Жили, в общем-то, недурно. Молодняк если и дурковал, то исключительно пивом, до водовки дело не доходило, а уж про слово «анаша» знали исключительно из программ НТВ; жили. Квартиры агромадные, места всем хватит. Бабки за внуками смотрят – скорее, правда, за правнуками, – так что ж, чего ж не жить; все пашут, дом – полная чаша, страна, худо-бедно, но живет: президент, опять же, новый, представительный мужчина, да еще и молодой: чего ж не ж жить. «мы-то, помню, когда из Венгрии приехали, так у Валентин-Григорьича «Хорьх» был, ага. Я-то с Ленинграда еще машину водила, а он, после контузии-то, боялся, вот как… А щас у Сережки моего, Ленка, села в свой «Фиатик» – жжых – и ага! « «А что ей, Пал-лна, они ж молодые…»
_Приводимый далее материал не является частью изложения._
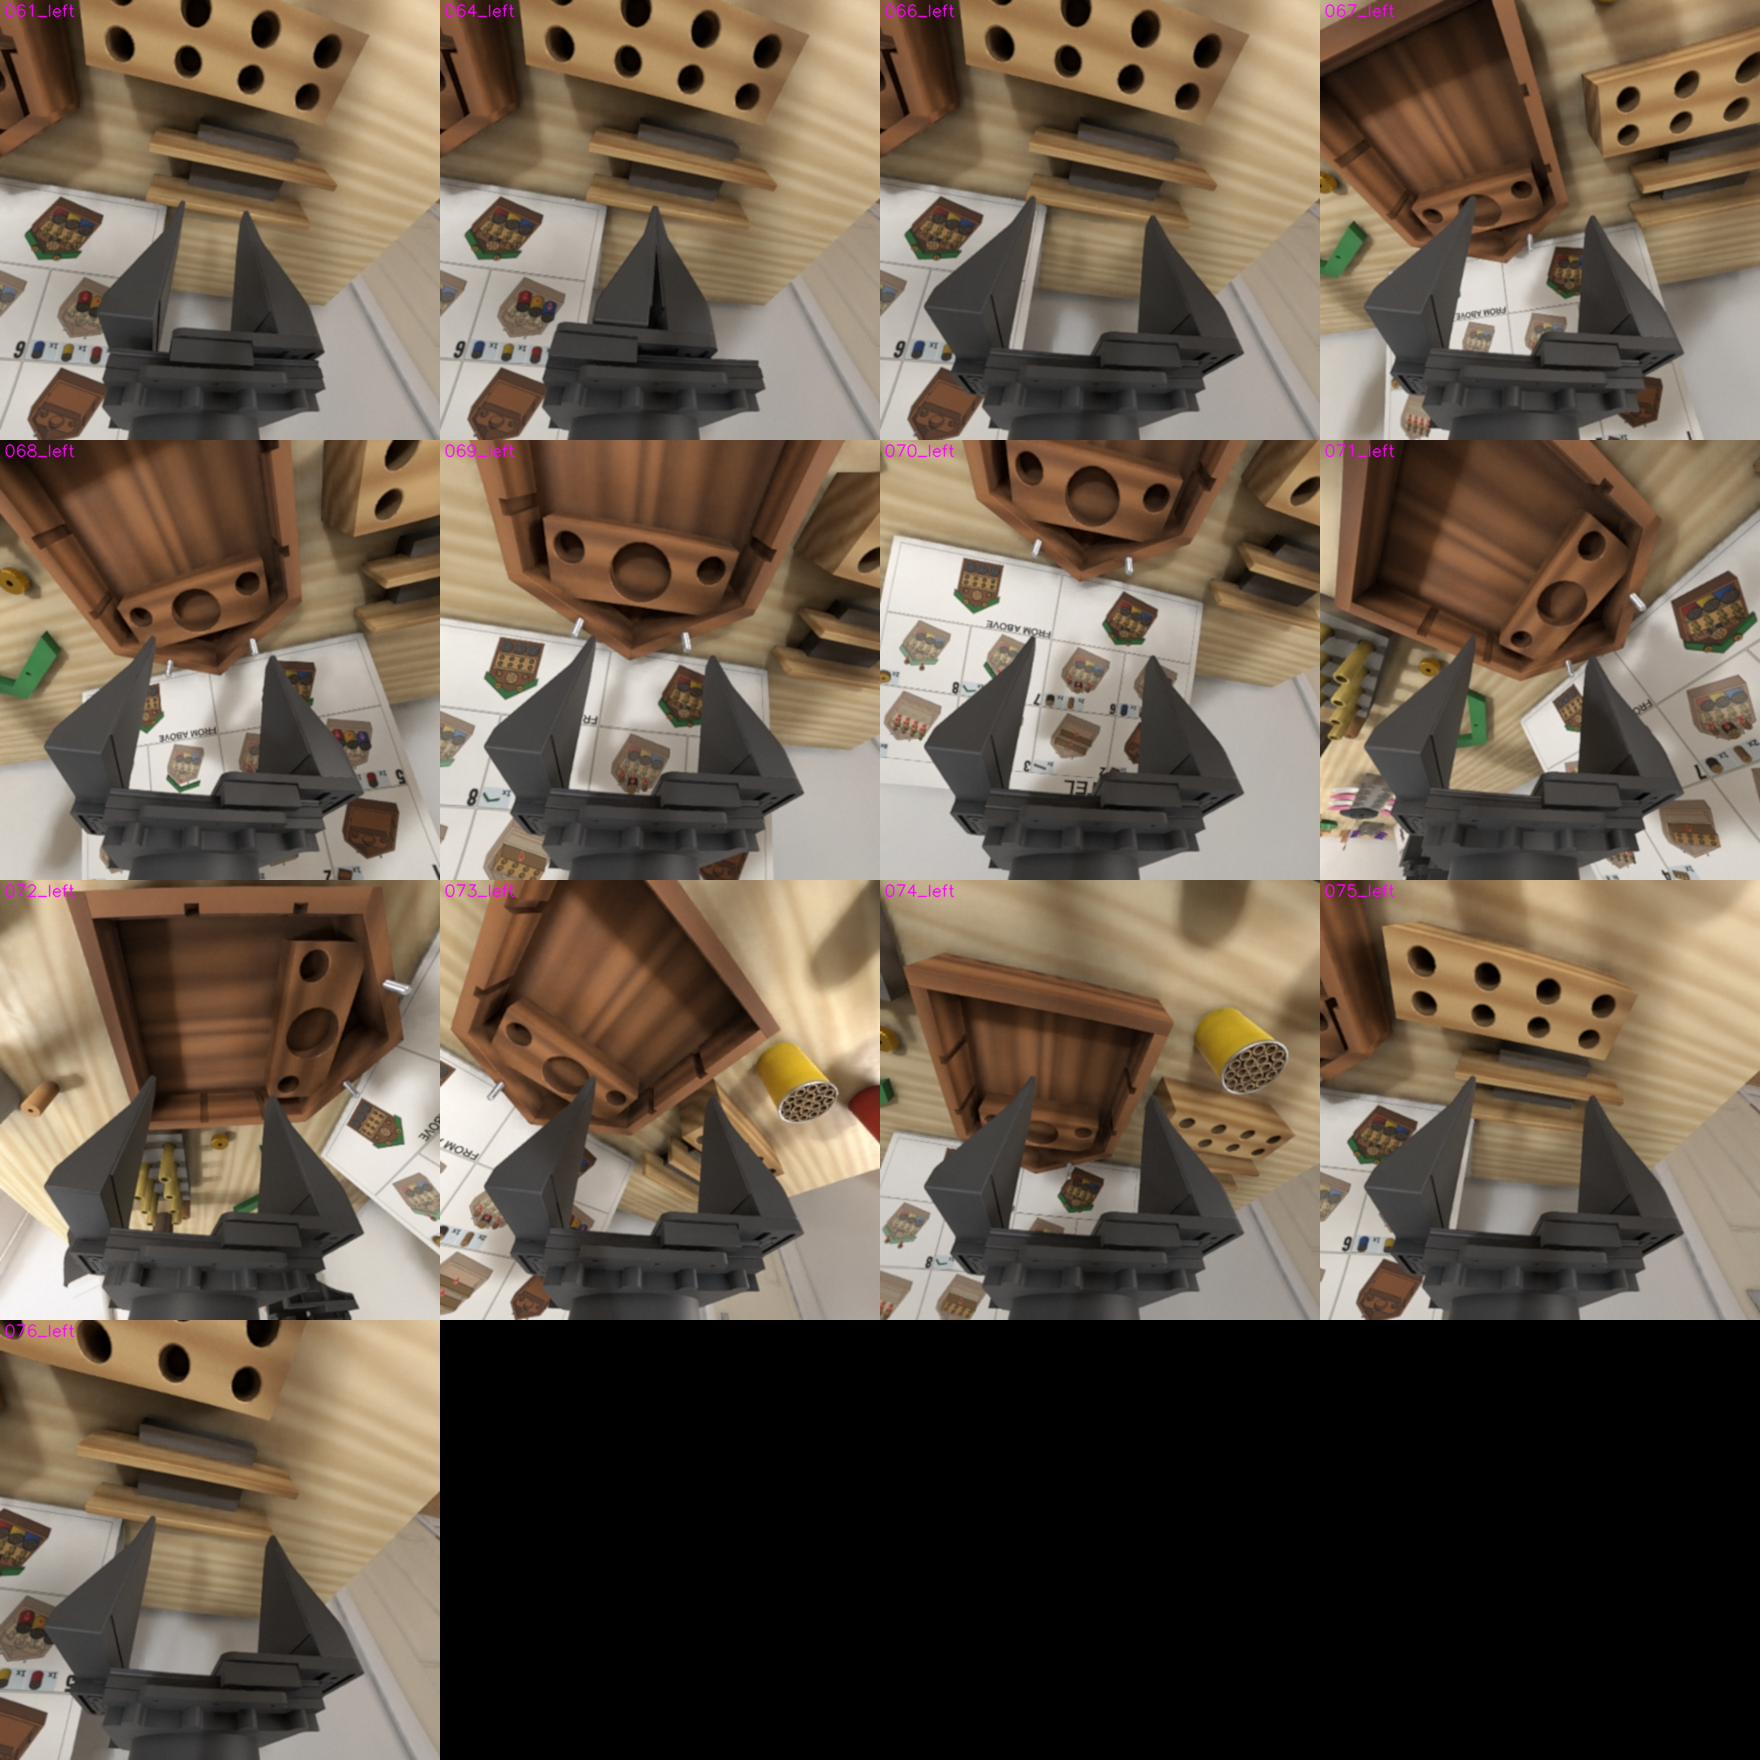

Его любили; ее – сказать трудно. Они квартиру не покупали, наследовали от старенькой бабушки, вдовы полковника: это – статус… Ремонт, понятное дело. Машины, две: так кого удивишь. Ловкий, аккуратный «Мерс» у него, а ей он после ремонта купил лапочку, весь двор влюбился – «Пежо – 206», темно-вишневый, ласковая, чудная машинка, вроде как котенок в доме прижился. Анна Иванна, сидя на скамеечке, так и ловила себя на желании бок ей погладить – ах, до чего ж сладкая она, эта машина! Будто младенчика принесли…
Его любили. Жили они на восьмом этаже, приезжал он, как правило, поздно, но летом-то вечера долгие, да и тепло ведь: аккуратный, как машина его, приветливый, тонкий да звонкий, все бегом-бегом, телефон на руке болтается. Взбежал по ступенькам, дверью подъездной бахнул, а все ведь приятно. Старушенции тоже девками были: давно – а… и, ревность. Смешно, скажете? Ай, нет. Ох, и нет же: она-то, все какая-то мрачная ходит. Мрачная? Да нет, не так сказал. Внутри у нее что-то было, с самого начала, ага. Почему? А кому оно надо? Молодая… красивая, между прочим. Высокая: с каблуками его выше. Глаза – безумные, ну разве могут быть у нормального человека такие глаза – голубые? И ведь любил как. Выпивал, да, так а что ж, чего ж и не выпить в субботу – водочки, коньячку, друзья там, но ведь тихо все. Такси, мгновенно, распрощались, проводили… порядок. А смотрел как! Ох, глаза эти – Анна Иванна, помнится, аж пожалела о годах своих, когда взгляд его раз перехватила. Глазищи у него серые, холодные, но как глянут – ох, ты, сердце мое старое…
А она его ненавидела.
Вышла замуж – не потому, что пора. Нет, он ей тогда нравился. И он нравился, и, особенно, его отец, раздобревший, под старость, знаменитым ставший архитектор. Нравилась его независимость. Отец – да! Всегда веселый, вполне довольный собой, ироничный дядька. Нравились, до безумия, отцовские друзья, седые, часто волосатые, художники: от них пахло дорогущими одеколонами и – травой… Мать его умерла рано, отец с тех пор так и не женился, довольствуясь гаремом из молоденьких девушек, которые вились вокруг него. И нравилось то, что он не брал у отца ни копейки. Он все сделал сам… сам сделал себя, так и не сумев закончить университет. Нравилось: он был спокойный, он так легко и уверенно водил свою «девятку», у него – тогда! – была такая завораживающая улыбка.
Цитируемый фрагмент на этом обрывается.